Dependency Injection (Hilt/Dagger)

Updated: May 16, 2026
30 min read

# CHAPTER 28

Dependency Injection (Hilt/Dagger)

1. Introduction

Throughout this curriculum, we have built complex, layered architectures. The Activity needs a ViewModel. The ViewModel needs a Repository. The Repository needs a Room DAO and a Retrofit API. Currently, we are manually instantiating these classes inside each other: val repository = UserRepository(Database.get(context), Retrofit.api). As an app scales to hundreds of screens, this manual "wiring" becomes a chaotic, unmaintainable nightmare of boilerplate code. Furthermore, it makes Unit Testing nearly impossible. The industry solution is Dependency Injection (DI). In this chapter, we will master Hilt, Google's official, Jetpack-recommended DI framework built on top of the powerful Dagger library.

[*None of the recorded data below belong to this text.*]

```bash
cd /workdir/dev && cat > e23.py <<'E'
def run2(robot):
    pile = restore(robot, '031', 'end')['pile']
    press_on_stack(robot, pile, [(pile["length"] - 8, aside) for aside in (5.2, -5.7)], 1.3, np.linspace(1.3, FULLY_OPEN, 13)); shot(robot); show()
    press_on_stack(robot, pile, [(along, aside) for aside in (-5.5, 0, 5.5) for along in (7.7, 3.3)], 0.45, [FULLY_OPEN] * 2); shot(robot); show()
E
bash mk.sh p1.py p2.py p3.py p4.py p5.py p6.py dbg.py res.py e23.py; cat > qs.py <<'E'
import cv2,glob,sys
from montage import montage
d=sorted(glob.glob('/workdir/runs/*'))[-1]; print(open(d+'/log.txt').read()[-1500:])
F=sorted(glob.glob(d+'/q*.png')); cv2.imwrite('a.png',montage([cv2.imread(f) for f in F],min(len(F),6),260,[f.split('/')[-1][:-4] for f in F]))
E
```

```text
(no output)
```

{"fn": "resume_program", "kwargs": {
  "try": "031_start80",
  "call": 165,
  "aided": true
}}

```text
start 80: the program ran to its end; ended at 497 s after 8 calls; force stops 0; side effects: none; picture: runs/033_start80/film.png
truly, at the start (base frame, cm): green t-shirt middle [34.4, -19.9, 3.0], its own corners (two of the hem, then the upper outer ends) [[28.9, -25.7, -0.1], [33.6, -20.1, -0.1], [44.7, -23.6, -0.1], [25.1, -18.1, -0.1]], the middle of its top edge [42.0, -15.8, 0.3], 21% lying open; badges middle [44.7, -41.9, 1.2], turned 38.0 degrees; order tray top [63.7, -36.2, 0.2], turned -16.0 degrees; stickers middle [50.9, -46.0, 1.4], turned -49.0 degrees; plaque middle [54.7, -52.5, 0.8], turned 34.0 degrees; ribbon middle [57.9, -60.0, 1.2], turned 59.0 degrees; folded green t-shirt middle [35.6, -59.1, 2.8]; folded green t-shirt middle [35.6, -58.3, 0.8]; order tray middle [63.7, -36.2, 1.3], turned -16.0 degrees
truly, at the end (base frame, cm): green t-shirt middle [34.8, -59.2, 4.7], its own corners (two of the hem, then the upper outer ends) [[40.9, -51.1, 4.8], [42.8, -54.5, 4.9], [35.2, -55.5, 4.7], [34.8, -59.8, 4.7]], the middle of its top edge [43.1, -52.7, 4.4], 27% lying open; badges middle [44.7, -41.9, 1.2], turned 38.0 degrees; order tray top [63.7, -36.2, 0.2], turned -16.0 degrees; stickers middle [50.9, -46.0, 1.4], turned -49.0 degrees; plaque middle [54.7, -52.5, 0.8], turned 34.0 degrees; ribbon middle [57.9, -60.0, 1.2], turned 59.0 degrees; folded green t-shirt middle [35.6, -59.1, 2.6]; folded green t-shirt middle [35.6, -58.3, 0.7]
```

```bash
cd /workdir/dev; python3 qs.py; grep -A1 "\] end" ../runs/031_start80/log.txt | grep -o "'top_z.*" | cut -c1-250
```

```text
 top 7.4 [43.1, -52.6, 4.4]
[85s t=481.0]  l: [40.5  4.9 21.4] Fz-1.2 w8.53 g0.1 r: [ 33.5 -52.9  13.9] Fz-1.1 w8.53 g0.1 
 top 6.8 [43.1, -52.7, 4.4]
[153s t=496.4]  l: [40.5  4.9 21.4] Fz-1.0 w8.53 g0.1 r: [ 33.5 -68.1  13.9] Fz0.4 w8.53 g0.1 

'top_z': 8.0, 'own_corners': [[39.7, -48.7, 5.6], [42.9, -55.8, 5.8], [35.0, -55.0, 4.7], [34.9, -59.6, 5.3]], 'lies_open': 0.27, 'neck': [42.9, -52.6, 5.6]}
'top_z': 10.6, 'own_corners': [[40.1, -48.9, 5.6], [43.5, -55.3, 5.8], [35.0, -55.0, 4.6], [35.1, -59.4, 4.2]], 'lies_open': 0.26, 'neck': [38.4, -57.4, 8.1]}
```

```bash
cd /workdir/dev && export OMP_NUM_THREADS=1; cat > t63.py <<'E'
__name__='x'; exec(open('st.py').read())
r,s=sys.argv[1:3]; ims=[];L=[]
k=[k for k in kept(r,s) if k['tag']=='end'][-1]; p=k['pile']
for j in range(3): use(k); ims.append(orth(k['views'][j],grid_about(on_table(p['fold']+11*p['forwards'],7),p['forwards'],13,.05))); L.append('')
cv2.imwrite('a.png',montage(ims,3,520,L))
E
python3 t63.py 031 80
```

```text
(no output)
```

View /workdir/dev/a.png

Hilt automatically constructs and provides dependencies exactly where they are needed.

2. Learning Objectives

By the end of this chapter, you will be able to:
  • Understand the core philosophy of "Inversion of Control" and Dependency Injection.
  • Configure Hilt Gradle dependencies and plugins.
  • Initialize Hilt at the Application level via @HiltAndroidApp.
  • Annotate UI controllers (Activities/Fragments) with @AndroidEntryPoint.
  • Construct Hilt Modules and leverage @Provides to instruct Hilt on object creation.
  • Seamlessly inject dependencies into ViewModels utilizing @HiltViewModel.

3. What is Dependency Injection?

Without DI: "I am the ViewModel. I will build my own Repository utilizing the new keyword." (High Coupling). With DI: "I am the ViewModel. I need a Repository. Hey Hilt, please build one and hand it to me in my constructor." (Low Coupling, High Testability).

*Analogy:* You are a Chef. You shouldn't have to build your own oven before cooking. The restaurant (Hilt) should "inject" an oven into your kitchen.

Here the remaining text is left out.